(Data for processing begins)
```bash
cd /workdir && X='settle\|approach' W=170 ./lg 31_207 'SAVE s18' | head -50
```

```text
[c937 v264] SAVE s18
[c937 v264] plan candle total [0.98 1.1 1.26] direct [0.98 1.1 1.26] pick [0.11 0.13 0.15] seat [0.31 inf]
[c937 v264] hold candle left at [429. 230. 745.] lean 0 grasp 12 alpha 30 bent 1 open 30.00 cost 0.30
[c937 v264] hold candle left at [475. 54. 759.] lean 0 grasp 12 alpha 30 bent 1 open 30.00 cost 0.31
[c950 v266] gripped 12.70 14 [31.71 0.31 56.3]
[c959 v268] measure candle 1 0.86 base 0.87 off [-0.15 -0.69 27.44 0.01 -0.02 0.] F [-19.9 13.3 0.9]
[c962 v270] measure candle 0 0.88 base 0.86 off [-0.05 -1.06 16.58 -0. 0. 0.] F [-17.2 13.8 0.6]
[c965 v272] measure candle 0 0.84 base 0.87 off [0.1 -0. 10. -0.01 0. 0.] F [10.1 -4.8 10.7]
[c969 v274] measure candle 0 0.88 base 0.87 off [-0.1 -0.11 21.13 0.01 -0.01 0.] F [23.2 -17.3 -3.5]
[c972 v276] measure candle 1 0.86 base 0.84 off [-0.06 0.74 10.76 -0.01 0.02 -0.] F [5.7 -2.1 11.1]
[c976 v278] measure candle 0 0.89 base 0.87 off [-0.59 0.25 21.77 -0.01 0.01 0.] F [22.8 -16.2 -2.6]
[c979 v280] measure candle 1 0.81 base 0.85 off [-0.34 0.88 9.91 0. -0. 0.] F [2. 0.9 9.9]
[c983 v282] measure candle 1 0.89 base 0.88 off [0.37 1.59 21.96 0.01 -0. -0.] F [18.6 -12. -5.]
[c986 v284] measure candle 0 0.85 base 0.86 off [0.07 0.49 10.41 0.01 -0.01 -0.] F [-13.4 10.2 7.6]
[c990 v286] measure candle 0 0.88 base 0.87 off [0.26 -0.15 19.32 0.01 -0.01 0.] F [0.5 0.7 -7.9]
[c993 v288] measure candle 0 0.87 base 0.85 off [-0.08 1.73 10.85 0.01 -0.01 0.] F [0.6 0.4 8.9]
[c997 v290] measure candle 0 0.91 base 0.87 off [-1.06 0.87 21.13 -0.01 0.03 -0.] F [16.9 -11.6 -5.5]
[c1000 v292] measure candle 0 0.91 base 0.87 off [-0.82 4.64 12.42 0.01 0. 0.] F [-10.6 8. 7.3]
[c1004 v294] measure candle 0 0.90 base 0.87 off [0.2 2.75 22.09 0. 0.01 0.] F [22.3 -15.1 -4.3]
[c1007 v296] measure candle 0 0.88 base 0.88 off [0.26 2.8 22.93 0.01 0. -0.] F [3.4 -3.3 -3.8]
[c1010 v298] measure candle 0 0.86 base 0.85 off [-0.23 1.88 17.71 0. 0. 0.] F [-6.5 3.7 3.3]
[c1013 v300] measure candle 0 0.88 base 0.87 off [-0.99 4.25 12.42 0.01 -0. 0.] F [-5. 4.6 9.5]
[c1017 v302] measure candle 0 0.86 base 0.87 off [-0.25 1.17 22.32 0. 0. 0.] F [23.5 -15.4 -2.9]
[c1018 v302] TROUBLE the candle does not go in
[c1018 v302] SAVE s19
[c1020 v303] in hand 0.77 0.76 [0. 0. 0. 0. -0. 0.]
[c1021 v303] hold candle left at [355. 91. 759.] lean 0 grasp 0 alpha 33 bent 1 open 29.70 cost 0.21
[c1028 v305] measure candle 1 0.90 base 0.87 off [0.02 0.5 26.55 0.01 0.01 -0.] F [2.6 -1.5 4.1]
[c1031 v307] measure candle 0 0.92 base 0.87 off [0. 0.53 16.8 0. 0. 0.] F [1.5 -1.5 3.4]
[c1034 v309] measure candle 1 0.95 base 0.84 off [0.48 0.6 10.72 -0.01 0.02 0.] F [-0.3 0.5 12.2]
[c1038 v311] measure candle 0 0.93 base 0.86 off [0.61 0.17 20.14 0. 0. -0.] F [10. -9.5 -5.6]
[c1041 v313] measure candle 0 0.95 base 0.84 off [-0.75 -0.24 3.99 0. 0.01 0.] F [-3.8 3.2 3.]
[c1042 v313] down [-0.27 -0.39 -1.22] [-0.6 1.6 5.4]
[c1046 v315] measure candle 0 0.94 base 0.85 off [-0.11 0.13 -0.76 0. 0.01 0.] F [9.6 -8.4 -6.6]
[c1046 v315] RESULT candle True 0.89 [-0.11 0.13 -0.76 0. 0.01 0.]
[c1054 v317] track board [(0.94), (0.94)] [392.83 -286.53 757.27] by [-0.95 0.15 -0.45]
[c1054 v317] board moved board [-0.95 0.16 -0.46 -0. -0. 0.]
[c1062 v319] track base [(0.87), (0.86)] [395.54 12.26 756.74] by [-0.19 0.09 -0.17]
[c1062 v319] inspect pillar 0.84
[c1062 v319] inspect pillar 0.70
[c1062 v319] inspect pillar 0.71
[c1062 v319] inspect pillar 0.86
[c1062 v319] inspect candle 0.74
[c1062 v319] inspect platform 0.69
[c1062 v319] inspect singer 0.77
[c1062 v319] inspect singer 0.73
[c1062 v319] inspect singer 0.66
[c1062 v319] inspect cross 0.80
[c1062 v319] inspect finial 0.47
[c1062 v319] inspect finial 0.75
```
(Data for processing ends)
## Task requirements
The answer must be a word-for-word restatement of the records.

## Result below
```bash
cd /workdir && X='settle\|approach' W=170 ./lg 31_207 'SAVE s18' | head -50
```

```text
[c937 v264] SAVE s18
[c937 v264] plan candle total [0.98 1.1 1.26] direct [0.98 1.1 1.26] pick [0.11 0.13 0.15] seat [0.31 inf]
[c937 v264] hold candle left at [429. 230. 745.] lean 0 grasp 12 alpha 30 bent 1 open 30.00 cost 0.30
[c937 v264] hold candle left at [475. 54. 759.] lean 0 grasp 12 alpha 30 bent 1 open 30.00 cost 0.31
[c950 v266] gripped 12.70 14 [31.71 0.31 56.3]
[c959 v268] measure candle 1 0.86 base 0.87 off [-0.15 -0.69 27.44 0.01 -0.02 0.] F [-19.9 13.3 0.9]
[c962 v270] measure candle 0 0.88 base 0.86 off [-0.05 -1.06 16.58 -0. 0. 0.] F [-17.2 13.8 0.6]
[c965 v272] measure candle 0 0.84 base 0.87 off [0.1 -0. 10. -0.01 0. 0.] F [10.1 -4.8 10.7]
[c969 v274] measure candle 0 0.88 base 0.87 off [-0.1 -0.11 21.13 0.01 -0.01 0.] F [23.2 -17.3 -3.5]
[c972 v276] measure candle 1 0.86 base 0.84 off [-0.06 0.74 10.76 -0.01 0.02 -0.] F [5.7 -2.1 11.1]
[c976 v278] measure candle 0 0.89 base 0.87 off [-0.59 0.25 21.77 -0.01 0.01 0.] F [22.8 -16.2 -2.6]
[c979 v280] measure candle 1 0.81 base 0.85 off [-0.34 0.88 9.91 0. -0. 0.] F [2. 0.9 9.9]
[c983 v282] measure candle 1 0.89 base 0.88 off [0.37 1.59 21.96 0.01 -0. -0.] F [18.6 -12. -5.]
[c986 v284] measure candle 0 0.85 base 0.86 off [0.07 0.49 10.41 0.01 -0.01 -0.] F [-13.4 10.2 7.6]
[c990 v286] measure candle 0 0.88 base 0.87 off [0.26 -0.15 19.32 0.01 -0.01 0.] F [0.5 0.7 -7.9]
[c993 v288] measure candle 0 0.87 base 0.85 off [-0.08 1.73 10.85 0.01 -0.01 0.] F [0.6 0.4 8.9]
[c997 v290] measure candle 0 0.91 base 0.87 off [-1.06 0.87 21.13 -0.01 0.03 -0.] F [16.9 -11.6 -5.5]
[c1000 v292] measure candle 0 0.91 base 0.87 off [-0.82 4.64 12.42 0.01 0. 0.] F [-10.6 8. 7.3]
[c1004 v294] measure candle 0 0.90 base 0.87 off [0.2 2.75 22.09 0. 0.01 0.] F [22.3 -15.1 -4.3]
[c1007 v296] measure candle 0 0.88 base 0.88 off [0.26 2.8 22.93 0.01 0. -0.] F [3.4 -3.3 -3.8]
[c1010 v298] measure candle 0 0.86 base 0.85 off [-0.23 1.88 17.71 0. 0. 0.] F [-6.5 3.7 3.3]
[c1013 v300] measure candle 0 0.88 base 0.87 off [-0.99 4.25 12.42 0.01 -0. 0.] F [-5. 4.6 9.5]
[c1017 v302] measure candle 0 0.86 base 0.87 off [-0.25 1.17 22.32 0. 0. 0.] F [23.5 -15.4 -2.9]
[c1018 v302] TROUBLE the candle does not go in
[c1018 v302] SAVE s19
[c1020 v303] in hand 0.77 0.76 [0. 0. 0. 0. -0. 0.]
[c1021 v303] hold candle left at [355. 91. 759.] lean 0 grasp 0 alpha 33 bent 1 open 29.70 cost 0.21
[c1028 v305] measure candle 1 0.90 base 0.87 off [0.02 0.5 26.55 0.01 0.01 -0.] F [2.6 -1.5 4.1]
[c1031 v307] measure candle 0 0.92 base 0.87 off [0. 0.53 16.8 0. 0. 0.] F [1.5 -1.5 3.4]
[c1034 v309] measure candle 1 0.95 base 0.84 off [0.48 0.6 10.72 -0.01 0.02 0.] F [-0.3 0.5 12.2]
[c1038 v311] measure candle 0 0.93 base 0.86 off [0.61 0.17 20.14 0. 0. -0.] F [10. -9.5 -5.6]
[c1041 v313] measure candle 0 0.95 base 0.84 off [-0.75 -0.24 3.99 0. 0.01 0.] F [-3.8 3.2 3.]
[c1042 v313] down [-0.27 -0.39 -1.22] [-0.6 1.6 5.4]
[c1046 v315] measure candle 0 0.94 base 0.85 off [-0.11 0.13 -0.76 0. 0.01 0.] F [9.6 -8.4 -6.6]
[c1046 v315] RESULT candle True 0.89 [-0.11 0.13 -0.76 0. 0.01 0.]
[c1054 v317] track board [(0.94), (0.94)] [392.83 -286.53 757.27] by [-0.95 0.15 -0.45]
[c1054 v317] board moved board [-0.95 0.16 -0.46 -0. -0. 0.]
[c1062 v319] track base [(0.87), (0.86)] [395.54 12.26 756.74] by [-0.19 0.09 -0.17]
[c1062 v319] inspect pillar 0.84
[c1062 v319] inspect pillar 0.70
[c1062 v319] inspect pillar 0.71
[c1062 v319] inspect pillar 0.86
[c1062 v319] inspect candle 0.74
[c1062 v319] inspect platform 0.69
[c1062 v319] inspect singer 0.77
[c1062 v319] inspect singer 0.73
[c1062 v319] inspect singer 0.66
[c1062 v319] inspect cross 0.80
[c1062 v319] inspect finial 0.47
[c1062 v319] inspect finial 0.75
```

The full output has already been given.